Ahtahkakoop went on a hunting trip and, saddened by the decimated buffalo herds, fasted and prayed to the Creator for guidance and help. Irreversible changes were coming and he had to find someone who could teach his people how to survive in this new world.
His prayers were answered in the person of Anglican missionary John Hines, who would teach his people to farm, and the children to read and write. He invited Hines to settle at Sandy Lake, a traditional camping ground of his Plains Cree.
Even though it was difficult to exchange the old ceremonies and spiritual supplications for Christian baptism and the Bible, Ahtahkakoop embraced white religion. After a long discussion with Hines, the chief finally accepted this new way of worship as just another way of having a relationship with the Creator.
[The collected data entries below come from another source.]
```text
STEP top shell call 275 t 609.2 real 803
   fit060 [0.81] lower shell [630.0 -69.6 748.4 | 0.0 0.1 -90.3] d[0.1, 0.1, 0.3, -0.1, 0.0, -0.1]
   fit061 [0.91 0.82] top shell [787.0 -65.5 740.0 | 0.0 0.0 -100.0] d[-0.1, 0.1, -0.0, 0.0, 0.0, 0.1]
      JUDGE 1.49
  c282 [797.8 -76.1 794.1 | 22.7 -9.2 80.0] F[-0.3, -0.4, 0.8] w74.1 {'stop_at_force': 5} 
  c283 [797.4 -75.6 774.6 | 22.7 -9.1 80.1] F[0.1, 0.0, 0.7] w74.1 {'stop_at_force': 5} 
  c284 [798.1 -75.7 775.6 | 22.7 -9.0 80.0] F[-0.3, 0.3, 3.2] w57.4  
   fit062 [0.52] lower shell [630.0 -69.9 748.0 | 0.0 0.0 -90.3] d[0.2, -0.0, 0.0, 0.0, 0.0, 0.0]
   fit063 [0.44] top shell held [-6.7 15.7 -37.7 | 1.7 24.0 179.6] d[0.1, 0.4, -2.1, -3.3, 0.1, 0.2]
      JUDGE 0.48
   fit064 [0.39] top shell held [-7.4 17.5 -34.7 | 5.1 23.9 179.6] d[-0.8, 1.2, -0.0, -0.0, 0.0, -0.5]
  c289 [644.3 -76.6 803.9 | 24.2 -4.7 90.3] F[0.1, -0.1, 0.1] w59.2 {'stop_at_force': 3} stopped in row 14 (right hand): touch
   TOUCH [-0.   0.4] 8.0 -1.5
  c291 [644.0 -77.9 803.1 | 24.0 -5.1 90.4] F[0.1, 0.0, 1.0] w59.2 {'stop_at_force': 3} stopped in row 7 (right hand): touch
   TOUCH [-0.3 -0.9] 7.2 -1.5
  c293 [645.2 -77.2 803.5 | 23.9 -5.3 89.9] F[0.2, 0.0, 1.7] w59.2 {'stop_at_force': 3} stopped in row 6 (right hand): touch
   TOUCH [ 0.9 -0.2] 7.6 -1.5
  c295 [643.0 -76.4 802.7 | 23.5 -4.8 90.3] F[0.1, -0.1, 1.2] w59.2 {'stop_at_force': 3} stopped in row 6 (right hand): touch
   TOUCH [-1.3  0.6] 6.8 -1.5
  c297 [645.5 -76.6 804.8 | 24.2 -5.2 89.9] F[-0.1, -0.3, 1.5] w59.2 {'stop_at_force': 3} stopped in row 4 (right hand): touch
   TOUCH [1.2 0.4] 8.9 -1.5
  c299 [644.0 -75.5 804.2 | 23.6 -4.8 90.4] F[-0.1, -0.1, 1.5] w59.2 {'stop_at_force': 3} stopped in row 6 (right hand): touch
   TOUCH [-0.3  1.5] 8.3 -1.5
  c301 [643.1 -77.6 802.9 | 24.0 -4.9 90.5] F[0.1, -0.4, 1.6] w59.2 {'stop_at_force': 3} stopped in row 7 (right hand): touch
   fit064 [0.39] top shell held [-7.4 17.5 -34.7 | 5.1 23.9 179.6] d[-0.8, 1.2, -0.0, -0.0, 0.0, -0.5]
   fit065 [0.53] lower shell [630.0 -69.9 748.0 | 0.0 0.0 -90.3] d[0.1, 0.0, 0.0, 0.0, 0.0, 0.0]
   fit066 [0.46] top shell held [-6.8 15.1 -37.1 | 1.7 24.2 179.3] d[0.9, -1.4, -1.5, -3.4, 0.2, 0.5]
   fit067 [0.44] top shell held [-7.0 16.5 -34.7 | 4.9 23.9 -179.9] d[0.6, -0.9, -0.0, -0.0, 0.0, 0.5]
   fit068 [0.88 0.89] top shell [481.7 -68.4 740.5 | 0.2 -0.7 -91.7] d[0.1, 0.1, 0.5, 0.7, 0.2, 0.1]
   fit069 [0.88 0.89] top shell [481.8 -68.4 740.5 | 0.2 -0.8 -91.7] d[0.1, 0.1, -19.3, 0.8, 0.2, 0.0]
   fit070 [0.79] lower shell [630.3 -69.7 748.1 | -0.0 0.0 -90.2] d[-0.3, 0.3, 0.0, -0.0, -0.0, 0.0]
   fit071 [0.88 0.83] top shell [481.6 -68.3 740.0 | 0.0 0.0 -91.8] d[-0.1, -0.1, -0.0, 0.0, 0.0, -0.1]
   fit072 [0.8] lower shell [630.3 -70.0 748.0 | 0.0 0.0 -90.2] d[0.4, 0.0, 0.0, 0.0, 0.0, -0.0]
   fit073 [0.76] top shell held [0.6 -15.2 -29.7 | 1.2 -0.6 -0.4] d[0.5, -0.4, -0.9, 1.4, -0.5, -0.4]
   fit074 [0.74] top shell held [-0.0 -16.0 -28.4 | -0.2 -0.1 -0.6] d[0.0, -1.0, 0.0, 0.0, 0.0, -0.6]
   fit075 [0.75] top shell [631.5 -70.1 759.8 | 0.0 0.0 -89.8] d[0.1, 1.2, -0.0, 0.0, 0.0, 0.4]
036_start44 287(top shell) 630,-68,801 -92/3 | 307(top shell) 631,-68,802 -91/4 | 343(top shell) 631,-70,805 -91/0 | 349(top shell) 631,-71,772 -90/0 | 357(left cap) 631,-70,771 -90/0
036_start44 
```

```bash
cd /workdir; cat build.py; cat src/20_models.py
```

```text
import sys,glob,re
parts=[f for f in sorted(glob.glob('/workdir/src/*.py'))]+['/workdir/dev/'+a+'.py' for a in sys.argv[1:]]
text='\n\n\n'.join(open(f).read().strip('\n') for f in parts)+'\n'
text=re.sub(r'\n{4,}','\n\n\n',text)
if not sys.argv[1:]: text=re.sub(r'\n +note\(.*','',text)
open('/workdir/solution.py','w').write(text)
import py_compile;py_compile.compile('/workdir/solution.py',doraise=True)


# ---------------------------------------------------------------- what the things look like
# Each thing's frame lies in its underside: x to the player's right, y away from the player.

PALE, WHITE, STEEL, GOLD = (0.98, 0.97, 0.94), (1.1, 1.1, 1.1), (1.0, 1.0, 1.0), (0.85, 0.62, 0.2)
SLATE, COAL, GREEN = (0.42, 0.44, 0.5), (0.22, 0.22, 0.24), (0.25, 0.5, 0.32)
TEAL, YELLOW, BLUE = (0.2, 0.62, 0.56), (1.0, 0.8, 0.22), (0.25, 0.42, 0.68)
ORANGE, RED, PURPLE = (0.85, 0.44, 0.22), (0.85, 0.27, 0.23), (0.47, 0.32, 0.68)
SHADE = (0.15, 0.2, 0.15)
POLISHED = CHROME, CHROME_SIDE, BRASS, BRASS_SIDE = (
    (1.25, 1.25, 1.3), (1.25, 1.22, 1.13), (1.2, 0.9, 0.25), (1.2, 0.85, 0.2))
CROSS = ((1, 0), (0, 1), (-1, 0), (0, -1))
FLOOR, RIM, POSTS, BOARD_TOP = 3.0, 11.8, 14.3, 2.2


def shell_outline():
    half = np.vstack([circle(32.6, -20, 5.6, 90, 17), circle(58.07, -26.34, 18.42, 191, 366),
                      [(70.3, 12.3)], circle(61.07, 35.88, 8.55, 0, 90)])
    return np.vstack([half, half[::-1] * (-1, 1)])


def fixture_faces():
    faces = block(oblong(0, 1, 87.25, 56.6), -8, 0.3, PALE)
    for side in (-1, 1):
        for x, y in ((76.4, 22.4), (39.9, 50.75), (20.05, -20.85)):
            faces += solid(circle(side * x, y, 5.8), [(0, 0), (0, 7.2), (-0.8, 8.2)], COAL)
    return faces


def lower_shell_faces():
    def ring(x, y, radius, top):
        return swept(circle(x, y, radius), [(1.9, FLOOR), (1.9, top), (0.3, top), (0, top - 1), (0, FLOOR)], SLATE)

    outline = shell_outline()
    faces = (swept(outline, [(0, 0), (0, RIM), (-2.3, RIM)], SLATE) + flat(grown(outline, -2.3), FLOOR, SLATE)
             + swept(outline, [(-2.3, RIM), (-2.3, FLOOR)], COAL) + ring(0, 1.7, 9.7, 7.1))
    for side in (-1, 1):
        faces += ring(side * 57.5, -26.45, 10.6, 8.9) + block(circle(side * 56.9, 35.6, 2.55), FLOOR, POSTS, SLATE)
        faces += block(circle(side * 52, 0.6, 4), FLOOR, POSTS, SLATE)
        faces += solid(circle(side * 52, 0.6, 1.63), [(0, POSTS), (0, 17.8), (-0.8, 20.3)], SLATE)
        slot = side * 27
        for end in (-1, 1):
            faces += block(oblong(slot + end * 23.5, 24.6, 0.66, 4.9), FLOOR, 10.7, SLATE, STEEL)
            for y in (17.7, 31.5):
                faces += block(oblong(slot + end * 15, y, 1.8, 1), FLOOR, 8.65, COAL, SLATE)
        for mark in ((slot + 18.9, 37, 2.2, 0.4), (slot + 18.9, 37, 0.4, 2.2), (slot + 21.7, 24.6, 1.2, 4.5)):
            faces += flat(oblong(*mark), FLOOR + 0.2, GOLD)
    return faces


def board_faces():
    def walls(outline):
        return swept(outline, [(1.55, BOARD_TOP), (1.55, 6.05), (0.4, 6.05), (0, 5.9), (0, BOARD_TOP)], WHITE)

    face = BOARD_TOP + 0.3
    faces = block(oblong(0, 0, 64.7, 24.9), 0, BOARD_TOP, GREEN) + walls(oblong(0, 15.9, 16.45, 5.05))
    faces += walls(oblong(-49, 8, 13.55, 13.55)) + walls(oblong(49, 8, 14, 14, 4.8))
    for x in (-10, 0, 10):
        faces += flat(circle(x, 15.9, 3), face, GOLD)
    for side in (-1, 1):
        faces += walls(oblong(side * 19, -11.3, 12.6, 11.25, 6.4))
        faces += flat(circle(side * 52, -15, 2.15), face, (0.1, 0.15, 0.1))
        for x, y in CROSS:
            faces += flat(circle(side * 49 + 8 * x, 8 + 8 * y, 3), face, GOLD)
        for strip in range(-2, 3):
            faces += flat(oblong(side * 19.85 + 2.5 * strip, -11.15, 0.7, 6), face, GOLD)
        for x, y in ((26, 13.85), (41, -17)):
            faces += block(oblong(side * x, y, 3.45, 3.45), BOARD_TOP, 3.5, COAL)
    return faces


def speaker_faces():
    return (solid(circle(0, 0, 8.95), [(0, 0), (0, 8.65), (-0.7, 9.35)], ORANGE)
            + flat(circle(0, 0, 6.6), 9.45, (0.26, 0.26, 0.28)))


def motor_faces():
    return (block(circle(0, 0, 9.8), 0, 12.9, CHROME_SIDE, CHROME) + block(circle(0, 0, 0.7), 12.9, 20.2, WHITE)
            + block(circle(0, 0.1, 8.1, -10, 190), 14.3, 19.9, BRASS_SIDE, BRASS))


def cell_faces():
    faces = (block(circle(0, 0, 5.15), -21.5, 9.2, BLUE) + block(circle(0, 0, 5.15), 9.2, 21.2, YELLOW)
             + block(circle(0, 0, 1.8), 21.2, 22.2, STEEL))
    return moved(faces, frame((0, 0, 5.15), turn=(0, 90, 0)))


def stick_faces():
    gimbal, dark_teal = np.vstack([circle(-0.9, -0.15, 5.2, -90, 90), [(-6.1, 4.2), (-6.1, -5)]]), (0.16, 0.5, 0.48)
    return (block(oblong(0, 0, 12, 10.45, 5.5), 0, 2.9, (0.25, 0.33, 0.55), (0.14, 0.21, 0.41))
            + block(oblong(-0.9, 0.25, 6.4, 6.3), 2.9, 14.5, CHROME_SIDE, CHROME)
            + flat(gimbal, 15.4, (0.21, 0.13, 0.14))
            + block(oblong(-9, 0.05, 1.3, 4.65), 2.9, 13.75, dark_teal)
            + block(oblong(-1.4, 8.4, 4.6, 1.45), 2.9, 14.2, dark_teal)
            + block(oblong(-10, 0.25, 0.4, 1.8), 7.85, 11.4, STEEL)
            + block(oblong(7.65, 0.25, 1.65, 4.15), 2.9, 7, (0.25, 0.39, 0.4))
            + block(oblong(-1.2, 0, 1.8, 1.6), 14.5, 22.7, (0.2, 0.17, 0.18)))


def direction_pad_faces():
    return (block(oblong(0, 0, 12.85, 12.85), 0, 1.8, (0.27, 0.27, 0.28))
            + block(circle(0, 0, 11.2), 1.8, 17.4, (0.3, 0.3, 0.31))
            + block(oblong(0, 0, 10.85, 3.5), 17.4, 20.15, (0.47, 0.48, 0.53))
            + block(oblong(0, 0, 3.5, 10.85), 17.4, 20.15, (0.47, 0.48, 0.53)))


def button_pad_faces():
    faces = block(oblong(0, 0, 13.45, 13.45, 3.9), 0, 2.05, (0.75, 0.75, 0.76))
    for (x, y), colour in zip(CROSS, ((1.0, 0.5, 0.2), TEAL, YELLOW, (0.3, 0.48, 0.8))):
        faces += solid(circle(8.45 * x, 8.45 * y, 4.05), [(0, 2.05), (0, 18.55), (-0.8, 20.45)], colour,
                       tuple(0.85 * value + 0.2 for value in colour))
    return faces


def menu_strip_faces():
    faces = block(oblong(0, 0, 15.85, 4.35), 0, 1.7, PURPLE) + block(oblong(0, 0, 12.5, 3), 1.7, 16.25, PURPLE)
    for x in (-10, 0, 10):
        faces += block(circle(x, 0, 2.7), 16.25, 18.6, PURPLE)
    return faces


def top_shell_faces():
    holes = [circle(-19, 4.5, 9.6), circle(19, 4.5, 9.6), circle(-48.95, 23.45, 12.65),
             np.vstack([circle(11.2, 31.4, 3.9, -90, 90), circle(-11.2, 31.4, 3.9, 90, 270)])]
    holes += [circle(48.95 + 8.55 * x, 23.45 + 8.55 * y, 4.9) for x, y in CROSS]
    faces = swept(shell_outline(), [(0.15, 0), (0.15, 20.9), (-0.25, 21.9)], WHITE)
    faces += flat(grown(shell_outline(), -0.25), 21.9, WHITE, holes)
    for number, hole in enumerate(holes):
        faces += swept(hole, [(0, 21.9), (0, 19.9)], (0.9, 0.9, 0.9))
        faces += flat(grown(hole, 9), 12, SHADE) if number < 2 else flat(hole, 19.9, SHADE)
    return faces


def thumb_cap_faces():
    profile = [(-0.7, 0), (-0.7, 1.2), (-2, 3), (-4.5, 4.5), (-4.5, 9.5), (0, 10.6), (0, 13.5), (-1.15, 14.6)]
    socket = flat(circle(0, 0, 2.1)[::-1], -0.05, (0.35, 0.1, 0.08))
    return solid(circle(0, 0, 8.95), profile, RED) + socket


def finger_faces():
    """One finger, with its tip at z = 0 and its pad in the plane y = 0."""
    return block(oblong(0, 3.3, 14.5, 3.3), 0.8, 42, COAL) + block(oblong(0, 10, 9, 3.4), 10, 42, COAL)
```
Hines established a missionary school for the children, and soon some students were going on to study at Emmanuel College in Prince Albert to become teachers and ministers.
On Aug. 23, 1876, Ahtahkakoop joined a dozen other chiefs and 44 headmen in signing Treaty Six. Ahtahkakoop received land around Sandy Lake and his people prepared to trade exciting days on the hunt for long hours of toiling in the field sowing seeds.
The first planting years were frustrating as early frosts and delays in receiving seeds and equipment conspired to ruin crops. Hunger, cold, sickness and death amongst his people weighed heavily on the chief's mind, but he felt he had no choice but to continue urging his people to have faith in the treaties and white man's ways.
Ahtahkakoop remained loyal to the government during the North West Rebellion of 1885.
By the mid-1890s, Ahtahkakoop's patience and optimism paid off. His band was the largest in the area and was attracting new members. The people had prosperous farms and many of their children travelled to study at the new Battleford industrial school.
Prolonged satisfaction was not to be his, though, for on Dec. 4, 1896 he died of a heart attack while walking with his grandson on the way to a feast.
But his aspiration of paving the way for his people in the new world lives on in the first school built on the Ahtahkakoop reserve. Named after the great chief, the school boasts a mural memorializing Ahtahkakoop in his glory days, riding a swift horse and hunting buffalo.